Austerity be damned, for his “America’s future” pilot program, President Obama increased the 2010 federal budget 6.8%, with bumps for police, education, renewable energy and climate change research. Only one of which is actually needed on Indian reservations. In addition to focusing her lorgnette on the Bureau of Indian Affairs budget, The Free Agent has been reading Russell Means’ memoirs, Where White Men Fear to Tread, for insight into her future life on the ultimate, the Sea-to-Shining-Sea (S2S2) nation-wide reservation.
First off, on the S2S2, she won’t have to worry so much about her retirement funds. Life expectancy on the largest Indian reservation in the country, the Pine Ridge in South Dakota, is 47 years for men and 52 for women. Forget retirement funds, she could go down to the Accura dealer, finance a new TL and not worry about making the payments.
The Free Agent is one of Flowertown’s 9+% unemployed, but on the rez, she’ll have much more company with the 85% of its population chronically unemployed. At last, she hopes to find time to start that book club she’s been thinking about.
On the bright side, Great Half-White Father takes care of his children, we’ll be living the dream–head to toe “free” health care. In 2006, Congress allocated $3 billion for approximately 1.8 million American Indian and Alaska Natives. In recent years of this human experiment, this care has resulted in five times the national average for infant mortality, six times the rate for tuberculosis, five times that of alcoholism, more than twice that of car accidents and diabetes, and more than 60% higher for homicide and suicide.
Not all outcomes are so grim, however. Native Americans on the reservation don’t live long enough to die from most cancers.
One man we can expect to oppose the S2S2 reservation is Means himself. Having spent his youth on and off the rez, he had a chance to see which characters thrived in each. When he ran for president of the Pine Ridge in 1984, it was on a platform to cut the federal umbilical cord:
We would return to our traditional institutions and again become self-sufficient. Everyone would be free—free to be responsible for themselves. With no more government handouts, people would have to rely on their own brains, their own energy, and their own heritage to put food on their tables and roofs over their heads. As a nation and a community, we would have to make sure that the sick and the infirm were cared for . . . . I knew that many Indians, conditioned to accepting the white man’s dole, would be frightened of freedom. I had no qualms about seeing that kind of person leave.

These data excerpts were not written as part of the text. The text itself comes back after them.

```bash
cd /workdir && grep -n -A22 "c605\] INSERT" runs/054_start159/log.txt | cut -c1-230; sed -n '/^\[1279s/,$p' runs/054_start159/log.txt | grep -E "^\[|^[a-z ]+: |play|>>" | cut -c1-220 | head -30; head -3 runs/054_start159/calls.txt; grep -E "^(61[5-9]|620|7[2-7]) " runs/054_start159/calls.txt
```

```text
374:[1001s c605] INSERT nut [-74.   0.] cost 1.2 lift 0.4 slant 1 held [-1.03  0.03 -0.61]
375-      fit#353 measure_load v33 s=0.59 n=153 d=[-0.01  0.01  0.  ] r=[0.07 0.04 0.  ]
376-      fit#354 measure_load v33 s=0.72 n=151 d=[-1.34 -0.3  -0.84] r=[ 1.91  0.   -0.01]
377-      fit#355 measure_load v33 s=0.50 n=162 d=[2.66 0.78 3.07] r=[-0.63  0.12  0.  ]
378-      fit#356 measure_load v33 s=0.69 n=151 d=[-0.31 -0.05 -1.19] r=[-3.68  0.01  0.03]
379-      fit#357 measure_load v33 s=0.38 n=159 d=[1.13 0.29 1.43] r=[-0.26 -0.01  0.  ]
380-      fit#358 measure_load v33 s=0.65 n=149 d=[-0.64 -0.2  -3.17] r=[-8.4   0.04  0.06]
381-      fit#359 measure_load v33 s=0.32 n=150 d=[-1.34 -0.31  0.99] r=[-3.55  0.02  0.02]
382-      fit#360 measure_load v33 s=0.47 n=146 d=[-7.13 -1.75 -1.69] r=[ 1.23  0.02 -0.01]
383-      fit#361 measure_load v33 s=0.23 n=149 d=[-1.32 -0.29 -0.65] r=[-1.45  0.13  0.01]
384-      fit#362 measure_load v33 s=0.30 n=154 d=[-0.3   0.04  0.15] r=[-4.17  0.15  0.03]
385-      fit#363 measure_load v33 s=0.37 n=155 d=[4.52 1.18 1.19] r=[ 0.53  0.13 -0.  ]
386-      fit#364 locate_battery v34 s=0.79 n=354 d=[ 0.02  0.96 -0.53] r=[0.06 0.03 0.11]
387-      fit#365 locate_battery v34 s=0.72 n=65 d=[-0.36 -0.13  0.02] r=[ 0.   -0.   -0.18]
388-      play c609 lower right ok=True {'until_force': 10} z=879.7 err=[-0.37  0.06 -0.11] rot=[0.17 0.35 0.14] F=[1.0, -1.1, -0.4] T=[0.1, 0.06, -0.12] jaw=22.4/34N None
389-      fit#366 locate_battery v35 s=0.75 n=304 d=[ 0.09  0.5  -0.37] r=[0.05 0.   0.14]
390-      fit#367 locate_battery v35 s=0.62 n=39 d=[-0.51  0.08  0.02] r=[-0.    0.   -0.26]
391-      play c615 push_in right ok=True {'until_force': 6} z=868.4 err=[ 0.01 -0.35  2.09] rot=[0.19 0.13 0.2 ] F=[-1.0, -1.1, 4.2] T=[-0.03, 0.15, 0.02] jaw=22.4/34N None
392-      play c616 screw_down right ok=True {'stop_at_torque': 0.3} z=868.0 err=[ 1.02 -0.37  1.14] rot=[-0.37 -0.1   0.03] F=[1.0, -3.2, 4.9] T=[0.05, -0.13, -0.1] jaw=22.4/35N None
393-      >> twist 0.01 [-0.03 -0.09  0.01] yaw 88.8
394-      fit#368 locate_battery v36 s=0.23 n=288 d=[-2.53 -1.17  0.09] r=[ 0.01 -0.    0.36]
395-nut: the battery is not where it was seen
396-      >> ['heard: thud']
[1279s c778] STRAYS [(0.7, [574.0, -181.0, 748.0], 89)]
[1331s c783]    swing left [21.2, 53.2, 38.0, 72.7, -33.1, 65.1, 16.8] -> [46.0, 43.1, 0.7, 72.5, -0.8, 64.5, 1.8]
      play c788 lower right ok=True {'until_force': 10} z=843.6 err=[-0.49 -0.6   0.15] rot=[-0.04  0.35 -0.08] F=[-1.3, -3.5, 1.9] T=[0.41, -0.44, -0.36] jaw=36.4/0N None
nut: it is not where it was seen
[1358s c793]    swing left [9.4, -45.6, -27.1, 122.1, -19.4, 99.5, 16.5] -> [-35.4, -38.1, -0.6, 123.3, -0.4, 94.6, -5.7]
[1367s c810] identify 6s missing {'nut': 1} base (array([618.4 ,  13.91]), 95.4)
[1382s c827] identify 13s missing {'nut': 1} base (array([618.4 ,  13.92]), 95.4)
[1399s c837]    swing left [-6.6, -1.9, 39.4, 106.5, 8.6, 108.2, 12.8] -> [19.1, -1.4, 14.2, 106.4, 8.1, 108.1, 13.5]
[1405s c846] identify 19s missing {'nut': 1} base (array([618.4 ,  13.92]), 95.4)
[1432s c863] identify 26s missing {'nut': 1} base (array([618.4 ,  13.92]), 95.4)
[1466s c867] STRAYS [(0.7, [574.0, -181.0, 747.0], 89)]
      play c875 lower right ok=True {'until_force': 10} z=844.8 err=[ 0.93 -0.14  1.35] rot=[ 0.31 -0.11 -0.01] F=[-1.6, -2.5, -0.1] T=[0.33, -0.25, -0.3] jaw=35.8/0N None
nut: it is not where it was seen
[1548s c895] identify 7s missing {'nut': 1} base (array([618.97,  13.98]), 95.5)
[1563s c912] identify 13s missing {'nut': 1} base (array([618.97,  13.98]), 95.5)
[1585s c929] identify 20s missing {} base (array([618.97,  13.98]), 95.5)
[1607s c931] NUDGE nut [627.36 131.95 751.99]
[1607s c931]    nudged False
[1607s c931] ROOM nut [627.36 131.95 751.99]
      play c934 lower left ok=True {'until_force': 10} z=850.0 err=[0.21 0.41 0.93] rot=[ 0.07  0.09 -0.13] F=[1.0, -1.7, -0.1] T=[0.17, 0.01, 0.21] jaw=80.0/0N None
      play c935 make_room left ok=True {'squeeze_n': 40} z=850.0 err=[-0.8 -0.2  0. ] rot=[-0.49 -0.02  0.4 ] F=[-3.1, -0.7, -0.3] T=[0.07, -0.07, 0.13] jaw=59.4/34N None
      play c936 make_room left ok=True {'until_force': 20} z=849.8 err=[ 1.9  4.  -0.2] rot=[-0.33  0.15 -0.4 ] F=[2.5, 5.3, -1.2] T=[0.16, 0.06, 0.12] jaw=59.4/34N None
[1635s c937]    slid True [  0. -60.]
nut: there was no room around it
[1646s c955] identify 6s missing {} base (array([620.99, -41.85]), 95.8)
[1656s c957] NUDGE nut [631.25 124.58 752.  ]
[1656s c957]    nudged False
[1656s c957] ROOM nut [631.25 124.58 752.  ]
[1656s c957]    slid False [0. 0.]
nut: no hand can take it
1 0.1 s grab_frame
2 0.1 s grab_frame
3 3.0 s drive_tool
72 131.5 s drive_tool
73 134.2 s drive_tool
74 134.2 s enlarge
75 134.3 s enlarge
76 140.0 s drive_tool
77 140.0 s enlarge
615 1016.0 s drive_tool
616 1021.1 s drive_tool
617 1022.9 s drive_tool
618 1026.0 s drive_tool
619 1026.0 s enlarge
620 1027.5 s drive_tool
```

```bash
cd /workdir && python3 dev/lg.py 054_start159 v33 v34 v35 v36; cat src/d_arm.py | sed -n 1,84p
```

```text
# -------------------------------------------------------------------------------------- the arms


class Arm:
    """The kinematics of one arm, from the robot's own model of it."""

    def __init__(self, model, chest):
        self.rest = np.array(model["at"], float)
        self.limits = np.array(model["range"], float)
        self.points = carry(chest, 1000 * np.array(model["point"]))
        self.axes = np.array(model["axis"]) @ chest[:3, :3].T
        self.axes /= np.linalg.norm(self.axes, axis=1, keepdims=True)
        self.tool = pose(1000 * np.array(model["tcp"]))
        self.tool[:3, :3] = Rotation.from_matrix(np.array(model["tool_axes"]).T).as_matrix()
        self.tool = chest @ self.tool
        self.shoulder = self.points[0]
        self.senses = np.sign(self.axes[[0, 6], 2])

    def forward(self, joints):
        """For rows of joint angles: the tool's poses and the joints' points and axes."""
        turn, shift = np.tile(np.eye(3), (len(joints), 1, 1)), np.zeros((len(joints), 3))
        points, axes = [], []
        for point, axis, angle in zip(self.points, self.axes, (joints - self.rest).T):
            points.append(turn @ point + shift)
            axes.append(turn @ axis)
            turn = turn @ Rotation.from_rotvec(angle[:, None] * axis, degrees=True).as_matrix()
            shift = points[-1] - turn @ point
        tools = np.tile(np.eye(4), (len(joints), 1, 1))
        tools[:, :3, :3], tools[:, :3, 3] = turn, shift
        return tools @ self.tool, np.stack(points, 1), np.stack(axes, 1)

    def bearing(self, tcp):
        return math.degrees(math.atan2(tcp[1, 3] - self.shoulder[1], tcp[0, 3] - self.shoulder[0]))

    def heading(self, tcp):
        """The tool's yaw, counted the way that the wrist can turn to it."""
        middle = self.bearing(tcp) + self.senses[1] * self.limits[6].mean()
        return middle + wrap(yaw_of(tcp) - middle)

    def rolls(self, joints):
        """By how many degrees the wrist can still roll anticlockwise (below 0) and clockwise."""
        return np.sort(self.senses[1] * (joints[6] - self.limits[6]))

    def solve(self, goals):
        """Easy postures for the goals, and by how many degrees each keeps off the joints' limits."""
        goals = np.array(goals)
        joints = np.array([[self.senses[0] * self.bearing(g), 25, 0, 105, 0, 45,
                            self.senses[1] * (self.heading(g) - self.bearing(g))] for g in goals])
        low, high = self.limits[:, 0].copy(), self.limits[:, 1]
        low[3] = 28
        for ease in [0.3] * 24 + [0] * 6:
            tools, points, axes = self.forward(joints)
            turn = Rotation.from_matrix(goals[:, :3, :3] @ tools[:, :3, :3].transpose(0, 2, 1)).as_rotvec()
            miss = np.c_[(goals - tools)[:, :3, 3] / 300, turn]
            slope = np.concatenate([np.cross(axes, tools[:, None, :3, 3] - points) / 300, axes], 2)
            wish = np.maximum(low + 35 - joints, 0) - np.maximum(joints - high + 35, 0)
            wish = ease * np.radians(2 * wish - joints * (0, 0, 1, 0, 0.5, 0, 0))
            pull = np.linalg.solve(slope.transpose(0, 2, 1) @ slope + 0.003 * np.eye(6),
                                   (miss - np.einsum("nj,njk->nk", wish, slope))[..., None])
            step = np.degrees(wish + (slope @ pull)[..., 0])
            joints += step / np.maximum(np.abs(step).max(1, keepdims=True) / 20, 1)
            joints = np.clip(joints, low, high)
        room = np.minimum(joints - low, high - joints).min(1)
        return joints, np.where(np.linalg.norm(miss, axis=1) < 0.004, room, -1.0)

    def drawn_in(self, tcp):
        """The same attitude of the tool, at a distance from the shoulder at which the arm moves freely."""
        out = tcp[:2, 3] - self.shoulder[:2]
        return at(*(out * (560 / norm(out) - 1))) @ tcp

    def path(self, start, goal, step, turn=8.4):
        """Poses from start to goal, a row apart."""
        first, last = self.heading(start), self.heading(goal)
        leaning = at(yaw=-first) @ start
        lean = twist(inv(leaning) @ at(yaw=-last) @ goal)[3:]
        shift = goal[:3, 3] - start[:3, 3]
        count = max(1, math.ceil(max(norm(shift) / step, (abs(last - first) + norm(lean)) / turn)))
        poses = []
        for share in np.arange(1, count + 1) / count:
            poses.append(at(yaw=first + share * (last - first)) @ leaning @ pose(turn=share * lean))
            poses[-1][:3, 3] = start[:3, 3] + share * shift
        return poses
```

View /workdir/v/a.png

(In a turn of events familiar to The Free Agent’s cohorts, the executive committee of the tribe illegally struck Means’s name from the ballot.)
While only international shame and economic retaliation enforce America’s foreign treaties, there has never been shame or redress (other than violence) for breaking treaties with Indian nations. While not an expert, The Free Agent has yet to hear tell of a single treaty the US government honored.

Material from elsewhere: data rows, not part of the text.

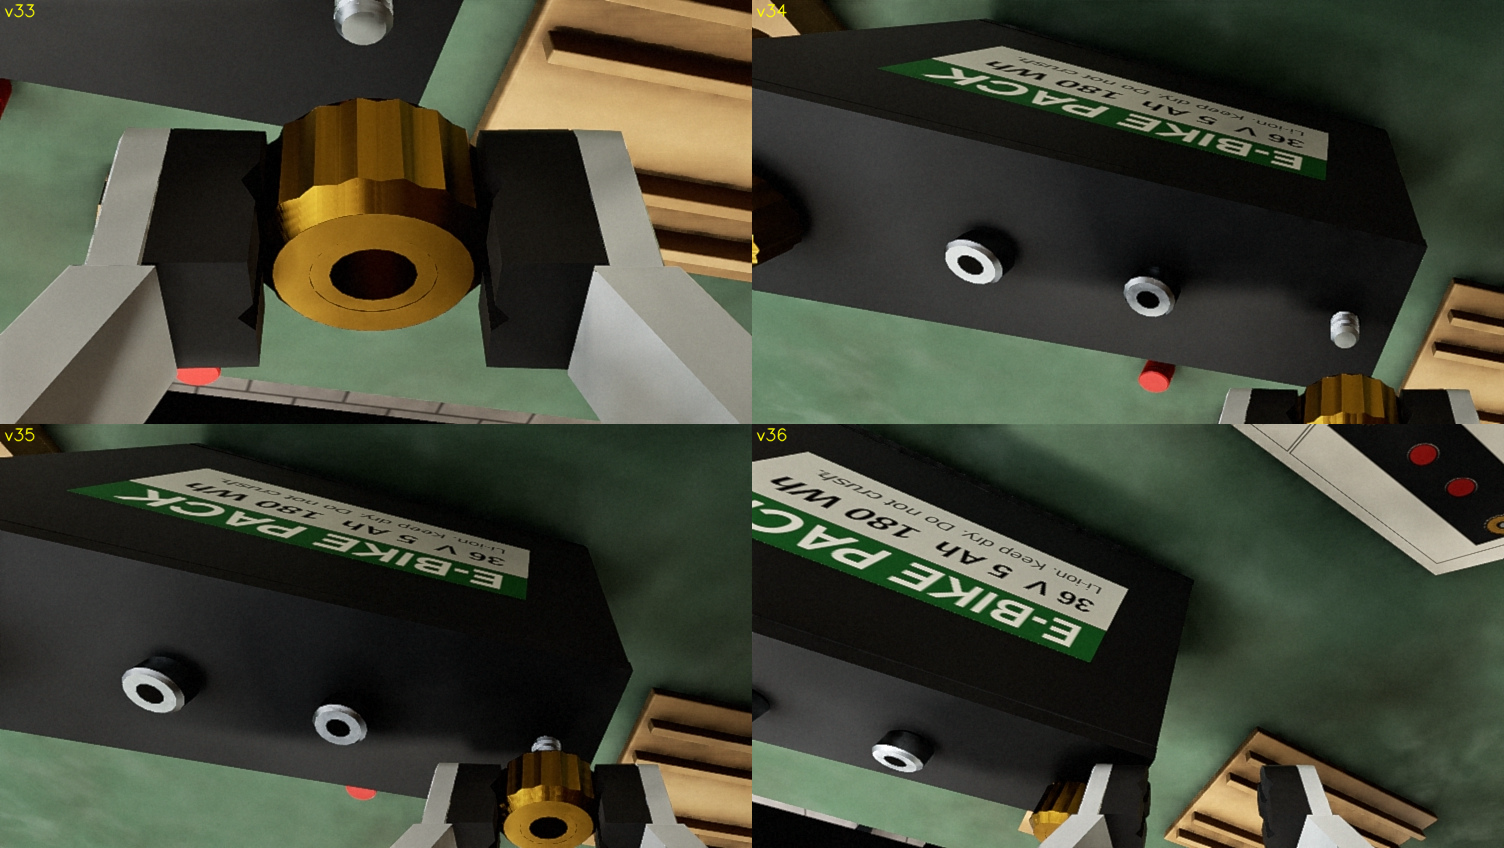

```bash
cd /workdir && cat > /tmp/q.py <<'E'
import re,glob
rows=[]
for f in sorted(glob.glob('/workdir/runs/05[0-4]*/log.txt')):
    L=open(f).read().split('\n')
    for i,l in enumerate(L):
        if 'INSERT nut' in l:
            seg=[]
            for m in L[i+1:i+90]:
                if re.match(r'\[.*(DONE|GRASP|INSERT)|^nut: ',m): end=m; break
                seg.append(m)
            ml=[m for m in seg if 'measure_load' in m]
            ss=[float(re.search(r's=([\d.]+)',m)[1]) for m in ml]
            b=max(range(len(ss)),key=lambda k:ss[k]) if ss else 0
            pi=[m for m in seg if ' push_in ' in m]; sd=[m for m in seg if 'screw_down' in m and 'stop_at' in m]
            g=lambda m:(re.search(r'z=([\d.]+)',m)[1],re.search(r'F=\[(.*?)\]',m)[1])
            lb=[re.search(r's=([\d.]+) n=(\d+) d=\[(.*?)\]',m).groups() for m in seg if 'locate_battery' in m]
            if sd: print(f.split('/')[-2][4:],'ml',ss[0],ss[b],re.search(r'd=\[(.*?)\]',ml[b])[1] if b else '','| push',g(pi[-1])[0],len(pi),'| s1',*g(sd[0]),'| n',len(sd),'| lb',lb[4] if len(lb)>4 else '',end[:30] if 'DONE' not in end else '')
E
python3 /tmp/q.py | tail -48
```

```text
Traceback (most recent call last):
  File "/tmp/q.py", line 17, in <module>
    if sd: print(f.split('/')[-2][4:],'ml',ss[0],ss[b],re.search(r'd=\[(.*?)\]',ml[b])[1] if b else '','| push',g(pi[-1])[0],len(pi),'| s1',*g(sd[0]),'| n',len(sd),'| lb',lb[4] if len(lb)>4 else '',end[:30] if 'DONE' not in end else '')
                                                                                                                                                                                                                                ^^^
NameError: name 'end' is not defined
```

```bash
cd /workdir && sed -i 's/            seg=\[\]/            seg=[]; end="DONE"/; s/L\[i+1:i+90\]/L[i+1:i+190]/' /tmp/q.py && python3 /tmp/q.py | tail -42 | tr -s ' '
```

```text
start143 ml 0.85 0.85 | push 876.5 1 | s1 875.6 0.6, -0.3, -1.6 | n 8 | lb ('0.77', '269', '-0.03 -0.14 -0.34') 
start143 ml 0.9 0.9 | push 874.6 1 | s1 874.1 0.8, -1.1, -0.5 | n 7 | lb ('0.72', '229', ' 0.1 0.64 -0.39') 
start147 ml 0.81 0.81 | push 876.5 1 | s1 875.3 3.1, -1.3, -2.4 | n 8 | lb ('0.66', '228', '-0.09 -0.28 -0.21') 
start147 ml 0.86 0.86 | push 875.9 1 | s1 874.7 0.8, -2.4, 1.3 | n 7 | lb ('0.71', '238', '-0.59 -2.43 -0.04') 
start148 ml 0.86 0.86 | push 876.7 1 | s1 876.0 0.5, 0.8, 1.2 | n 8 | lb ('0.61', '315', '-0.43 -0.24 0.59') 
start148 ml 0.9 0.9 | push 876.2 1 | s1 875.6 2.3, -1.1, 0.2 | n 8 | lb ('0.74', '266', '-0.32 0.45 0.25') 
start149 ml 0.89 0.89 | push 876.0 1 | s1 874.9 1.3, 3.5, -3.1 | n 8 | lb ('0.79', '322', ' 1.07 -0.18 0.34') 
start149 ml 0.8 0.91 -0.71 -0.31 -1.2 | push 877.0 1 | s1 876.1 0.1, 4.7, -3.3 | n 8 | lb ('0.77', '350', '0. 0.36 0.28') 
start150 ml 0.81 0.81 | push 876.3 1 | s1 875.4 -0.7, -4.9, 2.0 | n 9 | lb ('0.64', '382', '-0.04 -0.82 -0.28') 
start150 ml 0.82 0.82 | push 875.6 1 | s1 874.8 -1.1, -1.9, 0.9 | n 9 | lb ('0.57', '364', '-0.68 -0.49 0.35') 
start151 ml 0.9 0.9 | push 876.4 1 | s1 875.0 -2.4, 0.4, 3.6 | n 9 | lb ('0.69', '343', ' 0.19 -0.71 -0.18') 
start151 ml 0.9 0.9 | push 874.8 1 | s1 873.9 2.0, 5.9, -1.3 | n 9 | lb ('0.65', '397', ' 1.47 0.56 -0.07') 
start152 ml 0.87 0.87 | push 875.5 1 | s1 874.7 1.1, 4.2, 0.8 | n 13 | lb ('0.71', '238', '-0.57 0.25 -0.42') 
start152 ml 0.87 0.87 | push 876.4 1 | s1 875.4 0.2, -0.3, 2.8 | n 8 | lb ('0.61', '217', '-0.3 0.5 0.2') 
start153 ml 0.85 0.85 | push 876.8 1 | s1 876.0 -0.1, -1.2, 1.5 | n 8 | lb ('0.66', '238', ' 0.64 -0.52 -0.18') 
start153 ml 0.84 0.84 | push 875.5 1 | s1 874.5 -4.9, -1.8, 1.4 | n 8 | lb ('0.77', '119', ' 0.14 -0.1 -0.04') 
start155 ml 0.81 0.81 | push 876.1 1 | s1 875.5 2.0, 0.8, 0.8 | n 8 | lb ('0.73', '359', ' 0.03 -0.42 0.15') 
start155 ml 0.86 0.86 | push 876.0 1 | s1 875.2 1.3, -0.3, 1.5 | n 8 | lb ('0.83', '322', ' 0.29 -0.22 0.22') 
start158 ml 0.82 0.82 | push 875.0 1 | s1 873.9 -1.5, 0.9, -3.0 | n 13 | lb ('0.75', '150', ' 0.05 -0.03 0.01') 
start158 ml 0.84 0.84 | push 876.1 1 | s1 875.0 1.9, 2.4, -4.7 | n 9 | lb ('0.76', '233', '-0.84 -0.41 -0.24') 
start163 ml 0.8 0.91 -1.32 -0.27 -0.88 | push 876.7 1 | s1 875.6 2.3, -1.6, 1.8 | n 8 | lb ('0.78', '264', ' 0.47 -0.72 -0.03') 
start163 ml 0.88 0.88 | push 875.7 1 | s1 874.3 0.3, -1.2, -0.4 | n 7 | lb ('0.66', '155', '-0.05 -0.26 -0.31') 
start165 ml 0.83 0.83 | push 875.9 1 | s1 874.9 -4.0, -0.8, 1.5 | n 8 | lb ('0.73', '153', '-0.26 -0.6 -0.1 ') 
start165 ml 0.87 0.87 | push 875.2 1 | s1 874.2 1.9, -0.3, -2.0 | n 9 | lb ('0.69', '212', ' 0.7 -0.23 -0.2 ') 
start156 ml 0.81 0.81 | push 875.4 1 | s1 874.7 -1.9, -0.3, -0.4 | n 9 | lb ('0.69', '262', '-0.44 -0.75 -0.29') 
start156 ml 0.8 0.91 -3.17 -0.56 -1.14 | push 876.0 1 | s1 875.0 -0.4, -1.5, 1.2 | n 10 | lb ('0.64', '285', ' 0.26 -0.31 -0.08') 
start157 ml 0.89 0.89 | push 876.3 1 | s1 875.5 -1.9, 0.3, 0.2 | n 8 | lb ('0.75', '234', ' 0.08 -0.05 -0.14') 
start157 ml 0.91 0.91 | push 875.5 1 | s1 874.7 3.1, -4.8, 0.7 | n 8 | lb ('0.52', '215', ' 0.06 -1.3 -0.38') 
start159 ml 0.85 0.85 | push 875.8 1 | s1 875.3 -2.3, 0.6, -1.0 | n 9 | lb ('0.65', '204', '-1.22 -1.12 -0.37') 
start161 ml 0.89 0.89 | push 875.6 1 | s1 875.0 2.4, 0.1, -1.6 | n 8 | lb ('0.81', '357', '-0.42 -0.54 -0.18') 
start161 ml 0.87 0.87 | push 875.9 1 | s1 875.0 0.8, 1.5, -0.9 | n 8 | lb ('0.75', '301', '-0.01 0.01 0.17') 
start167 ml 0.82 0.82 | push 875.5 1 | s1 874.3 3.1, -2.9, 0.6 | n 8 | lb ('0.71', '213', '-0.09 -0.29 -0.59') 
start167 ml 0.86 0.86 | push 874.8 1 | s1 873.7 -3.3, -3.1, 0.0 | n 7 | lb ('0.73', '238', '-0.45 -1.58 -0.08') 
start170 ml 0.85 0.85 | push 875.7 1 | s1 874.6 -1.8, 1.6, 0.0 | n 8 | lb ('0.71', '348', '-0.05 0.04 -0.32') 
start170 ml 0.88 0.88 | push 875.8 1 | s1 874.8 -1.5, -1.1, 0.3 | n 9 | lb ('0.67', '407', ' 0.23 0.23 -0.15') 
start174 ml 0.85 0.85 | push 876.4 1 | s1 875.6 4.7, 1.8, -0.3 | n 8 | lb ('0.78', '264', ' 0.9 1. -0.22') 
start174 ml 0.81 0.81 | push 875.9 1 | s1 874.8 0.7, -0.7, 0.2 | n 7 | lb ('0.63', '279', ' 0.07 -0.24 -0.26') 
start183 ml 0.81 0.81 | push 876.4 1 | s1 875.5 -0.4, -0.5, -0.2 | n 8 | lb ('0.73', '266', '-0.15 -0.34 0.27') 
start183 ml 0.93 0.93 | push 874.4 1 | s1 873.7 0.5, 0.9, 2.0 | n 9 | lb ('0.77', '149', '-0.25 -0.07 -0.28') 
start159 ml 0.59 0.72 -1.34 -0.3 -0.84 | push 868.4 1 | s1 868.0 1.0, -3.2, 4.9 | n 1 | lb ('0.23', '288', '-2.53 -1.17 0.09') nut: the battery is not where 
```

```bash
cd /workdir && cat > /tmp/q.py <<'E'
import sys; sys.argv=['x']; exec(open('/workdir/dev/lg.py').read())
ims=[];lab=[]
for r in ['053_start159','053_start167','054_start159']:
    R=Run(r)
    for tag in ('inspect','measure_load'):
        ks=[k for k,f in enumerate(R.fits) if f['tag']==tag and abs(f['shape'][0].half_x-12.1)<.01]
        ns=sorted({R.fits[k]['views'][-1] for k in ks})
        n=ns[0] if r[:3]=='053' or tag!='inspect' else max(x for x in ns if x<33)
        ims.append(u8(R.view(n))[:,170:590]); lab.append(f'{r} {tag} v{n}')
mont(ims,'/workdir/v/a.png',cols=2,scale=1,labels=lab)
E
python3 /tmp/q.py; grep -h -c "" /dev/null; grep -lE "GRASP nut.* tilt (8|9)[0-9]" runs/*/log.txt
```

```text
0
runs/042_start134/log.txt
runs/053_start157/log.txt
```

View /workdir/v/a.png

If the United States had ever intended to recognize Indian nations’ sovereignty, their treaties would be the responsibility of the State Department, alongside almost five hundred others, with countries from Malawi to Mongolia, on issues from nuclear proliferation to the status of Antarctica, regarding assets from rice to the Pan American Highway. Instead, the Indians’ treaties are administered by the Department of the Interior, the people responsible for the buffalo herds in Yellowstone.
As free people are once again squeezed out by the infinite resources the S2S2 reservation will consume, let us see if another of Means’s observations proves prescient, “majority rule guarantees minority suffering.”